Unexpectedly, there was no significant difference between responders and non-responders regarding the stage of fibrosis. This finding which agrees with previous studies8,10,12,15 indicates that cases with early stages of fibrosis may not respond to therapy and cases with late stages may respond. This is supported by the report of D'Ambrosio et al.33 who studied the benefit of SVR in HCV patients with cirrhosis by evaluating pre- and post-treatment liver biopsies. The authors found that 61% of patients yielded a decrease of at least one METAVIR stage point in post-treatment biopsies. Another important observation in the present study was that the number of HPCs was significantly higher in later stages of fibrosis. This confirms several previous studies9,10,17,18 and indicates that HPCs participate either directly or indirectly through cross talk with stellate cells in the process of hepatic fibrogenesis. We investigated the relationship between stellate cells and HPCs in chronic HCV in a previous report36.

Steatosis is one of the hallmarks in the liver biopsies of chronic HCV37. In the current work, we observed that steatosis had no impact on response to therapy to HCV infection. This is in line with previous studies9,33,38 On the other hand, we noted that the number of HPCs (both DR and IPCs) was significantly higher in biopsies having steatosis. This is in agreement with Clouston et al.39 who reported that steatosis induces proliferative blockade in HCV-infected hepatocytes resulting into promotion of HPC replication.

The pre-treatment viral load has been assumed to be a useful predictor of response to treatment in chronic HCV9 . However, we and others8,10 could not support such an assumption. Gunal et al.11 suggested that this was due to small number of their cases and they were followed up by different PCR techniques. Our own view is that the response to HCV treatment may be related to the virulence power of the virus rather than its quantitative value in blood.

In the present study, it was interesting to note that DR and IPCs are always present together in all 110 liver biopsies. Furthermore, the number of both types of HPCs showed a highly significant direct correlation (r = 0.8, P = 0). This result was also reported by Clouston et al.39 and El-Araby et al.12 who claimed that IPCs may represent the earlier stage of HPCs which is followed by DR formation.

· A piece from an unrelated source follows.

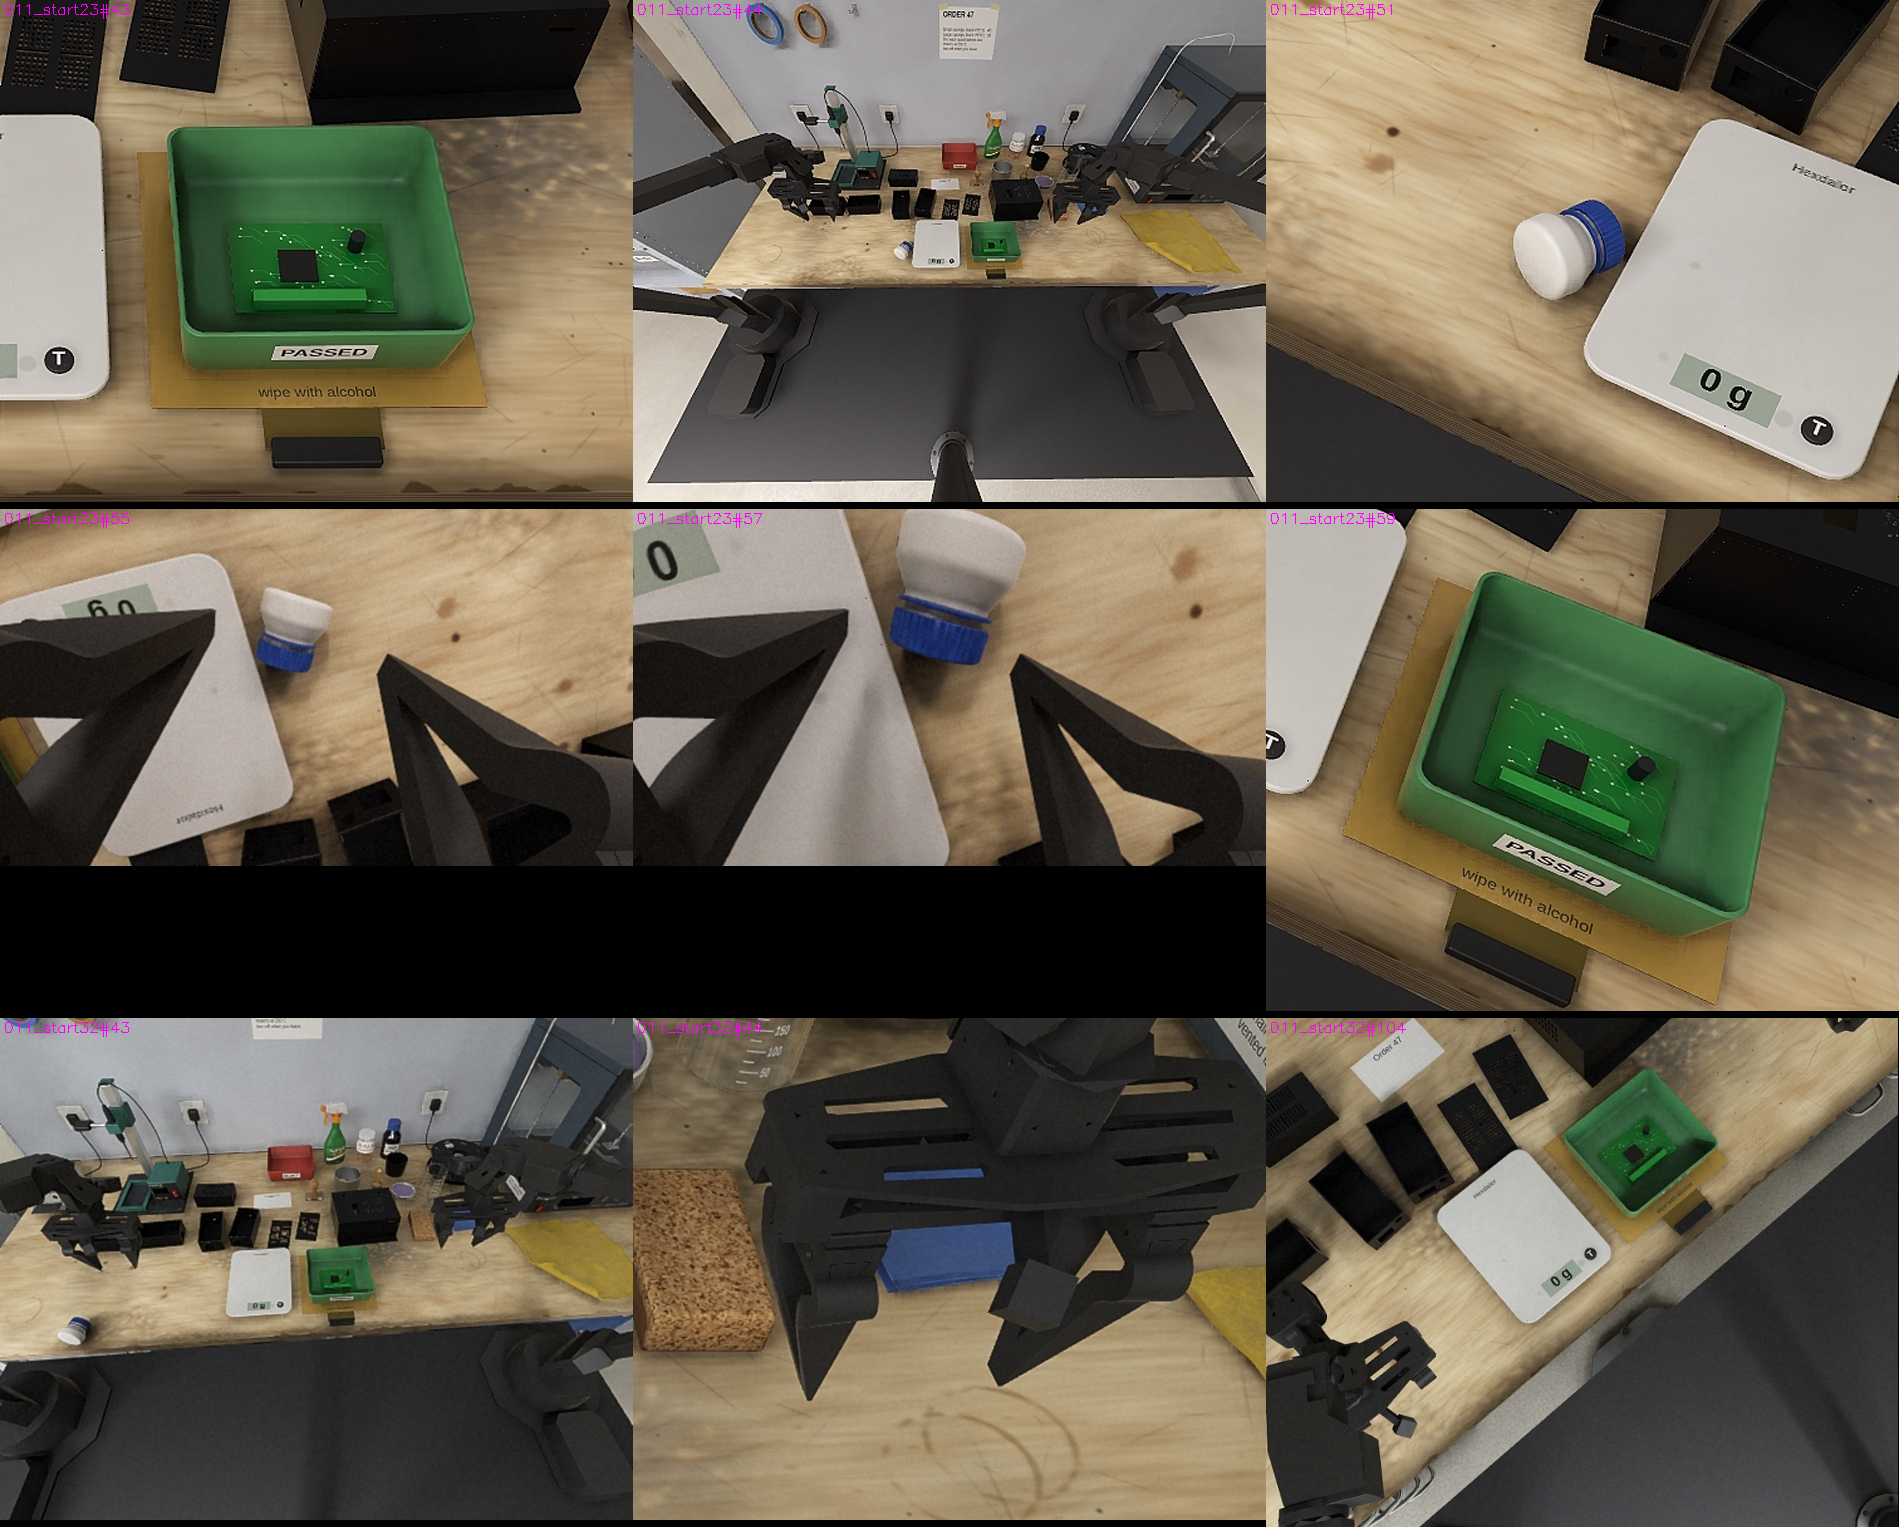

Finally, our study may have some limitations. First, since it was retrospective, the cases were selective rather than consecutive according to the inclusion and exclusion criteria. So, selection bias couldn't be excluded. Second, the number of specimens was relatively small. However, it adequately represents the sample size required to produce specific statistical power. Third, the use of a single marker for HPCs may be considered a limitation. Nevertheless, CK19 was considered as the most sensitive marker for immunohistochemical identification of HPCs17,23. In spite of these limitations, the current study has the power of having all cases from one center with the same treatment protocols.

Conclusion

The present study is the first to explore the role of HPCs in predicting response to IFN therapy in adult chronic HCV patients with genotype 4. The highly significant difference between responders and non-responders regarding the number of HPC expression indicates that it can be used as an independent predictor to response to therapy in patients with chronic HCV, genotype 4. Undoubtedly, further studies on larger number of cases are mandatory before recommending immuno histochemical estimation of HPCs to predict response to HCV treatment.

Competing interests

The authors declare that they have no competing interests.